Slime mold

I never realized or thought about how many slime molds(myxomycetes) are around us. Of course, it is hard not to miss the tapioca slime mold like I have shown y’all before. And you have probably seen the dog vomit/scramble eggs slime mold, but after watching a presentation at BRIT brown bag lecture by Ashley Bordelon and Harold Keller, I got to know slime mold better. And it is so interesting! Here is a link to the BRIT project: Fungi, Myxomycetes, and Trees Program. I have recently been finding them at home and the grasslands with all the wet weather. Ashley and Harold (both with BRIT) were kind enough to confirm an ID plus suggest a possible ID on another.

This one has a cool common name…Carnival Candy Slime Mold (Arcyria denudata)! It is less than 4mm tall. Jim had a suggestion for a name too, the corny dog slime mold 🙂

Do you remember me showing you this tiny one a few weeks ago? I thought it was a mushroom but it turns out it is a slime mold as well. Harold suggested it might be either Didymium or possibly Physarum. Thanks Harold!

These I found on a grapevine bark. These are the sporangia, the fruiting bodies. Sorta look like a tiny mushroom. Both mushrooms and slime mold have spores. Slime mold does not have hyphae like mushrooms and lichens. This website has a good chart that shows the difference between mushrooms and slime mold : Difference Between Slime Molds and Fungi. Still hard to tell the different many times.

Slime mold on a Post Oak leaf.

Close up.

This one has white sporangia. The white corny dog slime mold would be the name I would call it… LOL.

Little gray slime mold!

Close up.

Looks like a slime mold to me. I was lazy and did not look under the scope to confirm if it had hyphae or not.

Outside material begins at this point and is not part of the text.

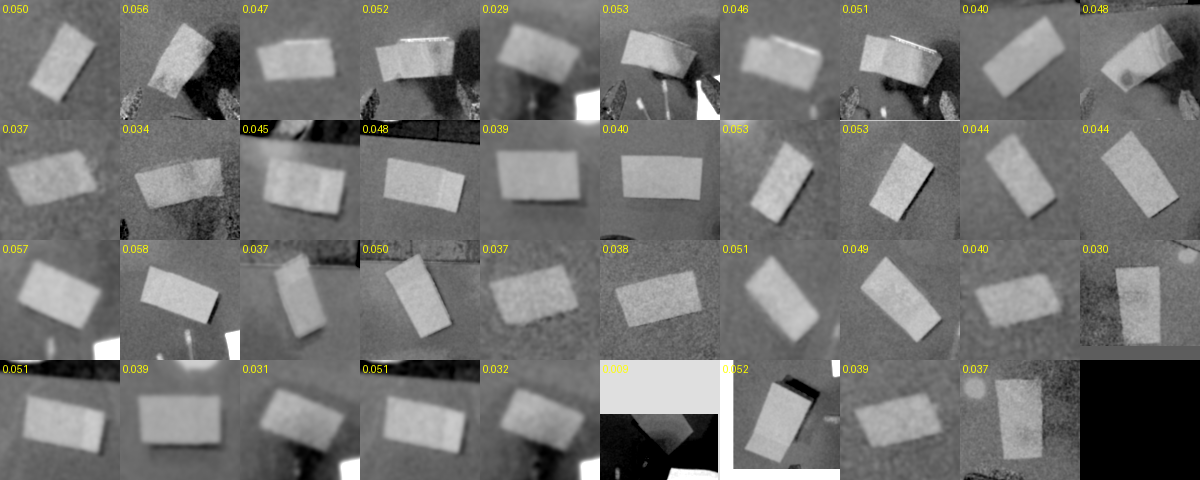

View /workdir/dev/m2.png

Maybe slime mold in the early stages of producing the sporangia.

And I apparently brought home a weevil with the slime mold. And I showed you the nematode that was in with the slime mold in a previous post. So much to find!

Article: Ask the Naturalist: What Are These Mysterious Tiny “Eggs”? Has a great movie.

Article: Scientists Discover a New Plant Organ

So much to see and learn about in the micro world. So get your loupes or hand lens and see what is right in your own backyard!

Keep looking!

3 Comments

  1. Sooooo many kinds. I gotta keep an eye out. Now I wonder about the fruiting bodies we saw on a sweetgum tree a few weeks ago. Maybe we’ll see it again.